- Born: Michael Alfred Spender 11 November 1906 Kensington, London, England
- Died: 5 May 1945 (aged 38) near Süchteln, Nazi Germany
- Cause of death: Killed in action
- Known for: Explorer and surveyor

= Michael Spender =

English explorer

Michael Alfred Spender (11 November 1906 – 5 May 1945) was an English explorer, surveyor, a leader in photo interpretation in the Second World War, and an RAF squadron leader.

== Personal life ==
He was the eldest son of Harold Spender and Violet, and a brother of the poet Stephen Spender and the artist Humphrey Spender.

He graduated from Balliol College, Oxford University, with a double first in Engineering, and then worked as a surveyor on the Great Barrier Reef from 1928 to 1929 and in East Greenland in 1932 and 1933. In 1935 he joined an expedition to the Himalayas and mapped 26 peaks over 26,000 feet.

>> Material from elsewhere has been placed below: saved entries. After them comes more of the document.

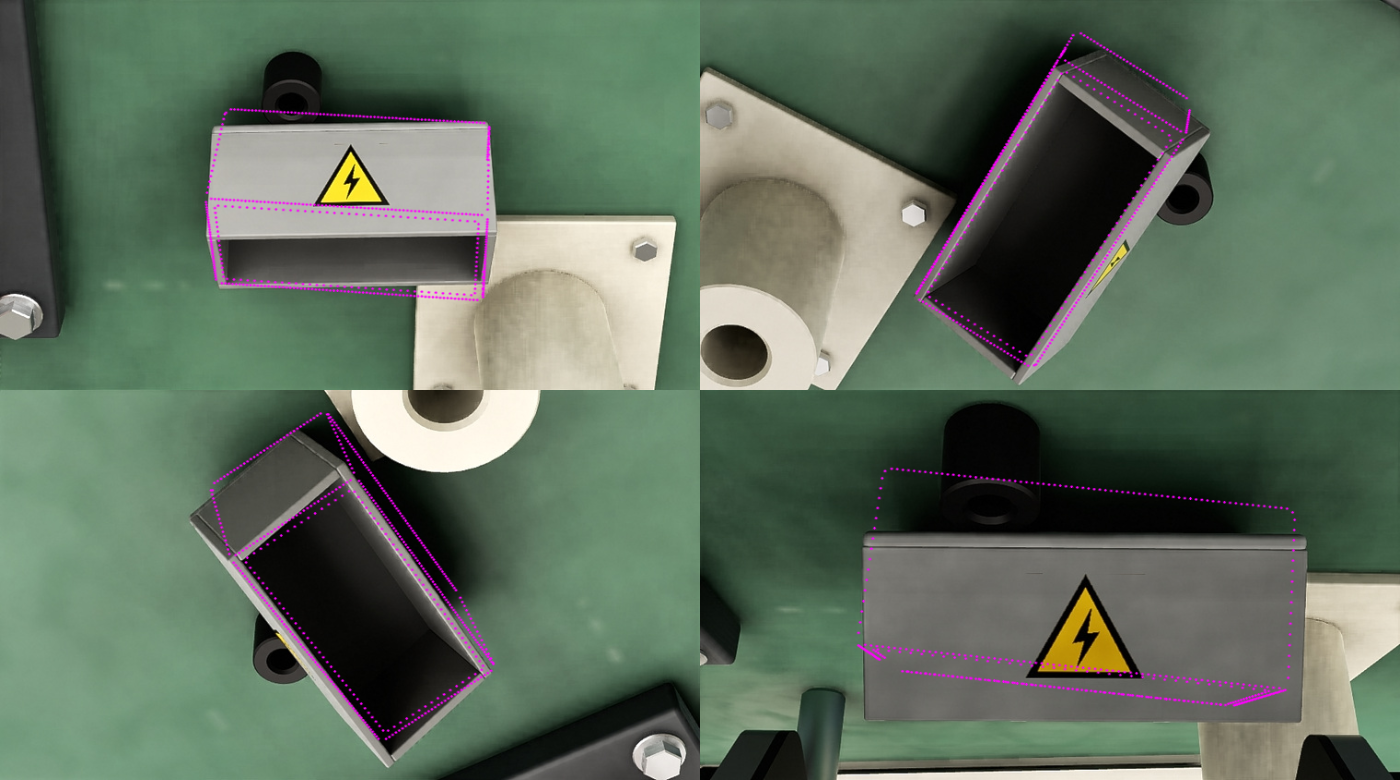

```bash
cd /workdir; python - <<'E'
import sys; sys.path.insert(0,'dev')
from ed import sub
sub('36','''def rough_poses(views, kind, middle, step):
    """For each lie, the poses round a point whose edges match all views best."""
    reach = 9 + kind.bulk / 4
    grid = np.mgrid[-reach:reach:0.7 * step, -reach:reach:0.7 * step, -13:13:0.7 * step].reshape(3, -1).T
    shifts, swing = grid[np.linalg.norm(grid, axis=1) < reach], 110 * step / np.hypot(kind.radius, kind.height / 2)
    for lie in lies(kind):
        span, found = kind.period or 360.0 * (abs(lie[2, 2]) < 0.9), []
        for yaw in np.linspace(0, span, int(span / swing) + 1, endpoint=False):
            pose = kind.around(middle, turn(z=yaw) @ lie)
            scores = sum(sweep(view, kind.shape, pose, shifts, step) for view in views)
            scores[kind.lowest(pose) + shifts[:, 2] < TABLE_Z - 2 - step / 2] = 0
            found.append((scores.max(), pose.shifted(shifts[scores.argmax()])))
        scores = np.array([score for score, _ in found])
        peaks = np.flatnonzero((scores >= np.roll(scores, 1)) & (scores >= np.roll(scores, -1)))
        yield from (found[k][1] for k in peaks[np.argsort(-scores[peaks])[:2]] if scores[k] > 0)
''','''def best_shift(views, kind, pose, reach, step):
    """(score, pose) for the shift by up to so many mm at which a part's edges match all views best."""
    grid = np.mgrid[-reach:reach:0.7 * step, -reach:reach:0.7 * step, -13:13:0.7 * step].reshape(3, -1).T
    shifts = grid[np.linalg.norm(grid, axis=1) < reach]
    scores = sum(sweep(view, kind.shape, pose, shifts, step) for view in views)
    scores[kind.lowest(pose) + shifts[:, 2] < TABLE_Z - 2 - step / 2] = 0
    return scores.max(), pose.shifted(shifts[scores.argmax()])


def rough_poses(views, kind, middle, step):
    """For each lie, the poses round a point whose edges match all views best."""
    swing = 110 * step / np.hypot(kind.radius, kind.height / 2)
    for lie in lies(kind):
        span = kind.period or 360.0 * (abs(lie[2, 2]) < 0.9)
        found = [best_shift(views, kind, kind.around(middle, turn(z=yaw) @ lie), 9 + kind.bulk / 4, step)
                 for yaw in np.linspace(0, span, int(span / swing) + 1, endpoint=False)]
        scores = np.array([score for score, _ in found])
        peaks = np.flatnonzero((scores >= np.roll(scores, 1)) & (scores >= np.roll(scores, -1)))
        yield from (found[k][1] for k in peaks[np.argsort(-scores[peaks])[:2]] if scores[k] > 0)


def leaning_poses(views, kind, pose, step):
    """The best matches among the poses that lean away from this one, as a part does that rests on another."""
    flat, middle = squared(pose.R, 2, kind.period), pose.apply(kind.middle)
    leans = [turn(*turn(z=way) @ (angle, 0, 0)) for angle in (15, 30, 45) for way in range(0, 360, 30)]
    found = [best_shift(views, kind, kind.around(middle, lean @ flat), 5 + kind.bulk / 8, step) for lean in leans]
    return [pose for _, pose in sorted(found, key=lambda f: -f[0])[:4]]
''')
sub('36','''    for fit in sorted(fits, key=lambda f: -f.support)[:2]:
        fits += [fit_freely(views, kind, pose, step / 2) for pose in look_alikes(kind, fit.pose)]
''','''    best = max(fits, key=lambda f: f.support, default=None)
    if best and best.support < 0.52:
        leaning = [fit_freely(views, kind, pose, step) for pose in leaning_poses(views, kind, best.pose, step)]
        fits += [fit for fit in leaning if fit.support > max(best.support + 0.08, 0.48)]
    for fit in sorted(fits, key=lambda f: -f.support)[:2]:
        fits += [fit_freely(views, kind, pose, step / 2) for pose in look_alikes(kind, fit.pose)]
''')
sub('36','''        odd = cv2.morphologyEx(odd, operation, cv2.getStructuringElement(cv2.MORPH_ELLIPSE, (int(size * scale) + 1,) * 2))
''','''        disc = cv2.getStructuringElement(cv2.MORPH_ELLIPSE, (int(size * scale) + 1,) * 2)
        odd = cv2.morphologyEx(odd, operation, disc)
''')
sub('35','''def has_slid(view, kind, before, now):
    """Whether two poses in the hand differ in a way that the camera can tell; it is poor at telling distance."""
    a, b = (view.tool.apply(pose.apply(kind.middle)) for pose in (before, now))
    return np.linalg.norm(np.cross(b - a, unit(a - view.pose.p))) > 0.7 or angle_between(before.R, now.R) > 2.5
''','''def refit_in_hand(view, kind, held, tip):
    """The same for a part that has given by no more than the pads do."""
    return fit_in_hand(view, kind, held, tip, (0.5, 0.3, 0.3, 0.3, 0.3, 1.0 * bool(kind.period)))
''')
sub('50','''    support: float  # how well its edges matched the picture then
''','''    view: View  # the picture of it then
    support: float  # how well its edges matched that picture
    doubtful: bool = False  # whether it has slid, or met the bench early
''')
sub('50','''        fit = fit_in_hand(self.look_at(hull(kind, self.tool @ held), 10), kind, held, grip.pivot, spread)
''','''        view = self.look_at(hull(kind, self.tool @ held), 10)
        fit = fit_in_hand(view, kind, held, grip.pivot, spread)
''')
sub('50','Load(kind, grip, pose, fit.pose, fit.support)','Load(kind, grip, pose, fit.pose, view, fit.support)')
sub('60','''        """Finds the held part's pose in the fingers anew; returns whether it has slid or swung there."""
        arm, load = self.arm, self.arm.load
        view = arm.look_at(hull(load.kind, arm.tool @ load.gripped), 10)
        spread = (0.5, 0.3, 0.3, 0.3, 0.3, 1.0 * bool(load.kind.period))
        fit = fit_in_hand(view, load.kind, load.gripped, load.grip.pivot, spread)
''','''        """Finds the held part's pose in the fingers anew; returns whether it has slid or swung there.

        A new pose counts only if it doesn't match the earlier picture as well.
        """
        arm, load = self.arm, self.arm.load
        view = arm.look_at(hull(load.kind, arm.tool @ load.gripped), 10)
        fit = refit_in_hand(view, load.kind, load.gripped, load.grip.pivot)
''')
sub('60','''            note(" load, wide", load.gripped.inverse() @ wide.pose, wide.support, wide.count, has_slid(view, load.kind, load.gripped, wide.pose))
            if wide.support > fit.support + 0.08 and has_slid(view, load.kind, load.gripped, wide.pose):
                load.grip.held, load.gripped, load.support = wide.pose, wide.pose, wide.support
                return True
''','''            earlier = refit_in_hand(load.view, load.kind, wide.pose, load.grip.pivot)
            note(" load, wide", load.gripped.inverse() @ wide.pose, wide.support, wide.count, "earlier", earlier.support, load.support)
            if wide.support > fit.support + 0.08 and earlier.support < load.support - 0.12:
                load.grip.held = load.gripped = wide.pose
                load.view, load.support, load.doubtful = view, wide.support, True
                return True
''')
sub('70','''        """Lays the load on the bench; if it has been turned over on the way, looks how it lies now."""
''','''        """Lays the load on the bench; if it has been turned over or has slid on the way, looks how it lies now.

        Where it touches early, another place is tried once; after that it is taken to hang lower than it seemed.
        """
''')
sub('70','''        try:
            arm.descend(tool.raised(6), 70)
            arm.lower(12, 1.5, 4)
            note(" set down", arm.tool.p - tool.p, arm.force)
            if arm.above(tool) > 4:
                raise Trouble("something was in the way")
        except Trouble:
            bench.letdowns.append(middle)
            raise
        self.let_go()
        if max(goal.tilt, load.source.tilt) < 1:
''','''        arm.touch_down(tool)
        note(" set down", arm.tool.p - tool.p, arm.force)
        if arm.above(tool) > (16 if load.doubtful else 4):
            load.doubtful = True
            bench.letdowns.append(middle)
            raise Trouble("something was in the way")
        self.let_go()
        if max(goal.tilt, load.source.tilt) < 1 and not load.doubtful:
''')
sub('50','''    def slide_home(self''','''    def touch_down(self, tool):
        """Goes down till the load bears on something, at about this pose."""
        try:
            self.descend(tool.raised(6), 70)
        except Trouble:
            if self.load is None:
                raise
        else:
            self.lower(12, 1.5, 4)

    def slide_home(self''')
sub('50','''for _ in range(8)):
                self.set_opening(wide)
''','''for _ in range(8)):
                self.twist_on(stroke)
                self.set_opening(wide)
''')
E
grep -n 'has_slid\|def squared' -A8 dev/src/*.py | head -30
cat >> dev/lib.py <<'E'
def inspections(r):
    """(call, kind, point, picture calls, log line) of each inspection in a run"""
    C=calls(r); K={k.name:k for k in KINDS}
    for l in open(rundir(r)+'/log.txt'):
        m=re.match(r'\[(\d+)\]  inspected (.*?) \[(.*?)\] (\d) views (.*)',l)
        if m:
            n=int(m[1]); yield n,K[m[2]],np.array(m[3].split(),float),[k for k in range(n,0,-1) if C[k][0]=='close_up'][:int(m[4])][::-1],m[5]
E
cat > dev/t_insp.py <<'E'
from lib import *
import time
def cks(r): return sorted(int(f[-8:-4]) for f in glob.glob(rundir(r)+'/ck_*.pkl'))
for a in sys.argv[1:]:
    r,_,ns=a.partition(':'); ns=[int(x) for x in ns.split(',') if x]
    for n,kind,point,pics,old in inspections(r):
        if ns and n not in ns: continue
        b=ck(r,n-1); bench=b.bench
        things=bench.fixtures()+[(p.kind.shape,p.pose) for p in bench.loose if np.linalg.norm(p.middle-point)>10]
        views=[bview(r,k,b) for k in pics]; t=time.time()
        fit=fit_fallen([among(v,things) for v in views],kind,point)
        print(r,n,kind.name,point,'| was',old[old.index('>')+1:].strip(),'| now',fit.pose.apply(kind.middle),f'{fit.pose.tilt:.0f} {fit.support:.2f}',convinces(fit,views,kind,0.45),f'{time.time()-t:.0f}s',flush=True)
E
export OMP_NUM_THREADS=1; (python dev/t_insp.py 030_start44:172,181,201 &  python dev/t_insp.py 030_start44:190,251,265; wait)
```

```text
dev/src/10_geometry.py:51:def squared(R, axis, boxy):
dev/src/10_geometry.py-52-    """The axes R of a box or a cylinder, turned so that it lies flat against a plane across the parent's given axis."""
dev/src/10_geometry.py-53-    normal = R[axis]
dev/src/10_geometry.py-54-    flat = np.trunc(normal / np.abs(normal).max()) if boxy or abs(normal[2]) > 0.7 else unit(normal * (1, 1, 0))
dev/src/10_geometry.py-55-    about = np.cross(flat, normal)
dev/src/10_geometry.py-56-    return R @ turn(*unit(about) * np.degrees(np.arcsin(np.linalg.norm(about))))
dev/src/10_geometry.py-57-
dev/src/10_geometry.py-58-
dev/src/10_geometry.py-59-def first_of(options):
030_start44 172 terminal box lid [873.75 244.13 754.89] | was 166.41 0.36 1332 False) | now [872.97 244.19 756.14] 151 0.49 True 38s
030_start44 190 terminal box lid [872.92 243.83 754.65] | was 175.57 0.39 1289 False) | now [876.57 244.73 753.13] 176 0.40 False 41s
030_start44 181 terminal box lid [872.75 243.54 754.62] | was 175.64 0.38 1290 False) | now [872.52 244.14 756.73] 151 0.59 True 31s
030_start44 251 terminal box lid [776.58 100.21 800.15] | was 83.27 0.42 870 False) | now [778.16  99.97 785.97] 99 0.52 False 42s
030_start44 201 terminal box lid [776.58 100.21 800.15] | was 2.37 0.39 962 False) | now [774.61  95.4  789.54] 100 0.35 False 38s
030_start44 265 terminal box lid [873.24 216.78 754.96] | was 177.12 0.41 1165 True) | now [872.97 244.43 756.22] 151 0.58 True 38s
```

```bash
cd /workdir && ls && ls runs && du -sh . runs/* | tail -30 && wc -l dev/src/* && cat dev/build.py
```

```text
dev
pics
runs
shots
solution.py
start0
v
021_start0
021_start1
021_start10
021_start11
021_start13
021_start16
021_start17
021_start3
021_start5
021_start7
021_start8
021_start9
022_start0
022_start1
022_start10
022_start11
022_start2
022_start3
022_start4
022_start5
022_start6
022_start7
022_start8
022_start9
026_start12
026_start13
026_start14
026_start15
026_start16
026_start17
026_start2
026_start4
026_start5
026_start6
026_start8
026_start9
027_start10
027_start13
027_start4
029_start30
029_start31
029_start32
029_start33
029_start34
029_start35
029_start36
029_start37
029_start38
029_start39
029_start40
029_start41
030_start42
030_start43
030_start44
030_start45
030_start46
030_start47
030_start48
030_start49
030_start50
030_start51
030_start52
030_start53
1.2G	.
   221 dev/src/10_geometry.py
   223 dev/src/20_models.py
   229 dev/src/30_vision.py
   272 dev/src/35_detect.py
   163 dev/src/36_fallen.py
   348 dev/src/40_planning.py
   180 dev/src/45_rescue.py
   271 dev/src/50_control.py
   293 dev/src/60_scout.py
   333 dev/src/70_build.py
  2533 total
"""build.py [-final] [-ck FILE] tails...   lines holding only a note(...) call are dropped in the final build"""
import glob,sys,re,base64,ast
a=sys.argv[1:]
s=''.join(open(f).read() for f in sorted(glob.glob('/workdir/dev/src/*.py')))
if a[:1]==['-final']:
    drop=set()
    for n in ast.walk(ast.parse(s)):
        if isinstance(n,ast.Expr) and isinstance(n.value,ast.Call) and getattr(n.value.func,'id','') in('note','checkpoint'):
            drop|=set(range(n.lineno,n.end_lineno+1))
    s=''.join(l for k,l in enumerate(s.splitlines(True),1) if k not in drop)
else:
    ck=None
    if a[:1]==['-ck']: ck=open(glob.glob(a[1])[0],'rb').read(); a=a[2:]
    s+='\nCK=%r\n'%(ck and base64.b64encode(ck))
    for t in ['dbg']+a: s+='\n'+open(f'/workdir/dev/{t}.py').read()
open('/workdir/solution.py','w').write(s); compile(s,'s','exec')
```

In 1933 he married his first wife Erika Haarmann, and their son John-Christopher was born in 1936. In the late 1930s the artist Nancy Sharp (the first wife of William Coldstream and the lover of Louis MacNeice), fell in love with Spender. Michael and Nancy divorced their respective spouses, and they were married in 1943. Their son Philip was born the same year.

Spender was regarded as arrogant and tactless, and he had a difficult relationship with his brother Stephen.

== Death ==
On 3 May 1945 Michael was a passenger in an Avro Anson aircraft, and he was seriously injured when it crashed near Süchteln in Germany; he died on 5 May. Stephen was deeply affected, and he wrote the elegy Seascape for his brother.

He was buried at Eindhoven General Cemetery at Woensel in the Netherlands.